For the thirsty, there is a gift shop where you can buy a bottle of water for $28 or a can of soda if you will trade away your spleen.
It’s a venerable fantasyland for historians, the young, and the socially awkward.
If you have time or energy leftover from what should be an engrossing two-hour exploration, there is a visitors’ center and an alluring signage of plaques where you learn the following:
- The Fort was Robert E. Lee’s first assignment after his graduation from the U.S. Military Academy and he oversaw part of its construction.
- Every surviving officer-engineer involved in designing Fort Pulaski became either a Confederate or Union General.

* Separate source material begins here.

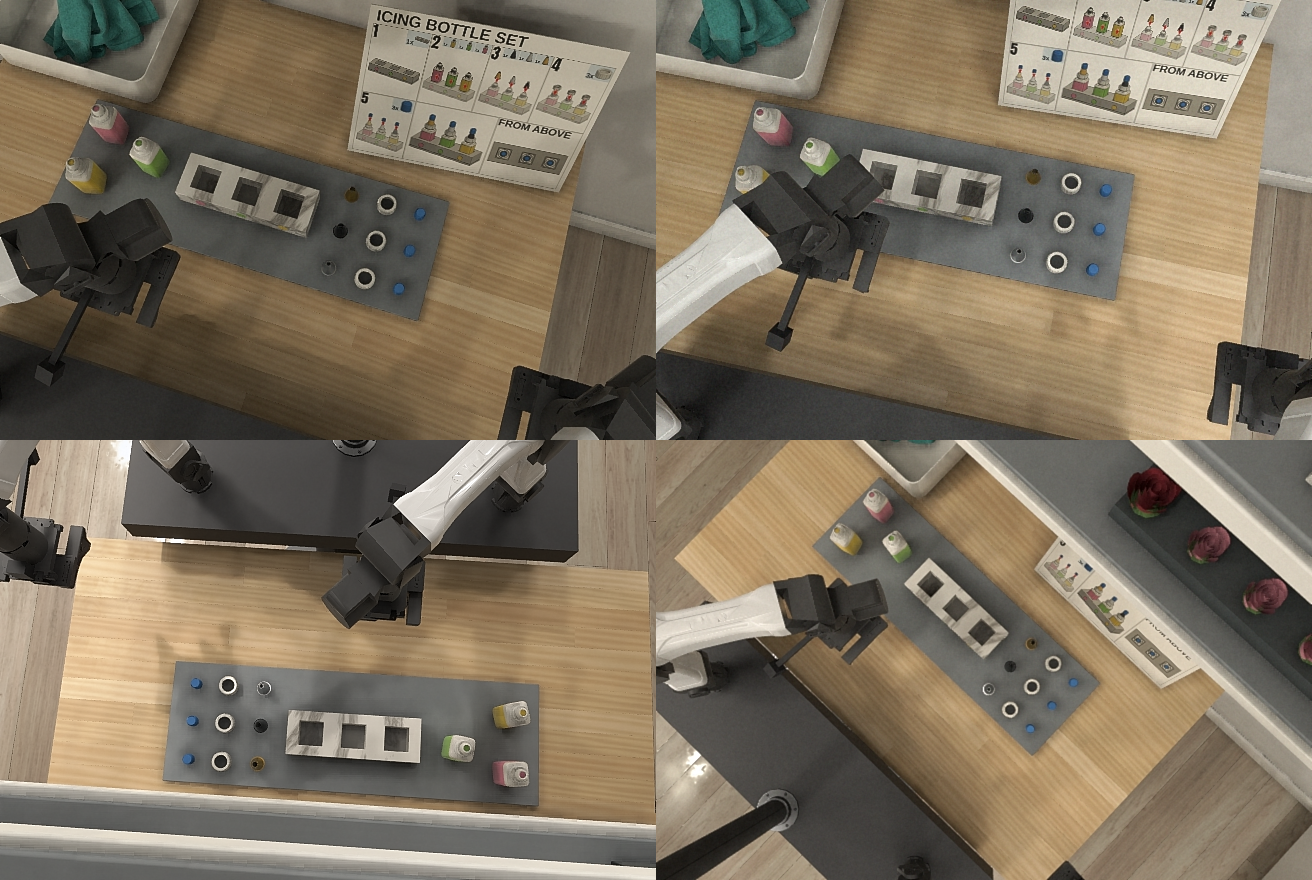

- The Fort was thought to be impenetrable because its walls were between seven and a half to eleven-feet thick. This meant they could only be destroyed by the then-height of technology–the smoothbore cannon (barrel without rifling). The range of the smoothbore cannon maxed-out at between 700 and 1,000 yards and the Fort was built more than a mile away from any reasonable staging ground for an enemy force.
- Construction was finally completed in 1847 at a cost of $1,000,000.
- Perhaps because it was thought to be invincible to an advancing enemy, the U.S. Army never bothered to station anyone there besides a caretaker and a single gunnery sergeant.
- In preparation of Georgia secession, Governor Joseph Brown sent 110 men from Savannah to take control of Fort Pulaski. Apparent experts in probability theory, the caretaker and sergeant gave the Fort over and left peacefully.
- Robert E. Lee briefly returned to the Fort to explain to its new and very inexperienced commander, Colonel Charles H. Olmstead, that, since the Fort was considered impenetrable, all he had to do to protect the Fort was–well, nothing.
- Rifling (adding spiral grooves to the inside of a barrel, thus increasing the range and intensity of anything intended to be fired from it) had been discovered in Germany at the end of the fifteenth century; rifled cannons, however, came about just in time to threaten Fort Pulaski.
- The battle lasted two days with Pulaski’s ramparts quickly eviscerating under the attack of Union Captain Quincy Gillmore and the new James Riffled Cannon.
- Confederate Colonel Olmstead promptly surrendered.
- Union Major General James Hunter, an ardent abolitionist, took command of the Fort and surrounding environs and wrote General Orders No. 7, freeing the slaves in the surrounding area.
- Emboldened when he heard no rebuke from Washington D.C., on May, 9, 1862, Hunter issued General Orders No. 11 where he wrote: “Slavery and martial law in a free country are altogether incompatible; the persons in these three States–Georgia, Florida and South Carolina–heretofore held as slaves, are therefore declared forever free.”
- On May, 19, 1862, President Lincoln rescinded Hunter’s Order, instead wanting to engage in a single national approach.
- On January 1, 1863, President Lincoln signed the Emancipation Proclamation.
You can read an exhaustive account of the battle for Fort Pulaski here.
You can read Major General Hunter’s General Orders No. 11 and President Lincoln’s Proclamation of May 19, 1862, rescinding General Orders No. 11 here.
You may still see the cannonballs embedded into the ramparts of Pulaski by driving twenty minutes out of Savannah’s historic district and visiting here.
This is an easy day trip from Savannah but you will need a car. It is a twenty minute ride from downtown.
If you leave after breakfast, you can view the introductory film, watch park rangers shoot muskets (or whatever they are demonstrating that day) and take a thorough tour of the Fort, its tunnels, and its ramparts–and be back in time for a late lunch and more tunnel exploration at the Pirates’ House.
Both the visitor center and the Fort are open from 9AM to 5PM. If you leave at closing don’t amble around the parking lot too long–they shut the bridge-gate promptly at 5:15.
There is a $5 entrance fee. Admission is free for those under 16, and for everyone on a few select weekends and holidays, including Martin Luther King, Jr. Day, Presidents’ Day Weekend, and Veterans’ Day.
If you’re thrifty, bring your own refreshments.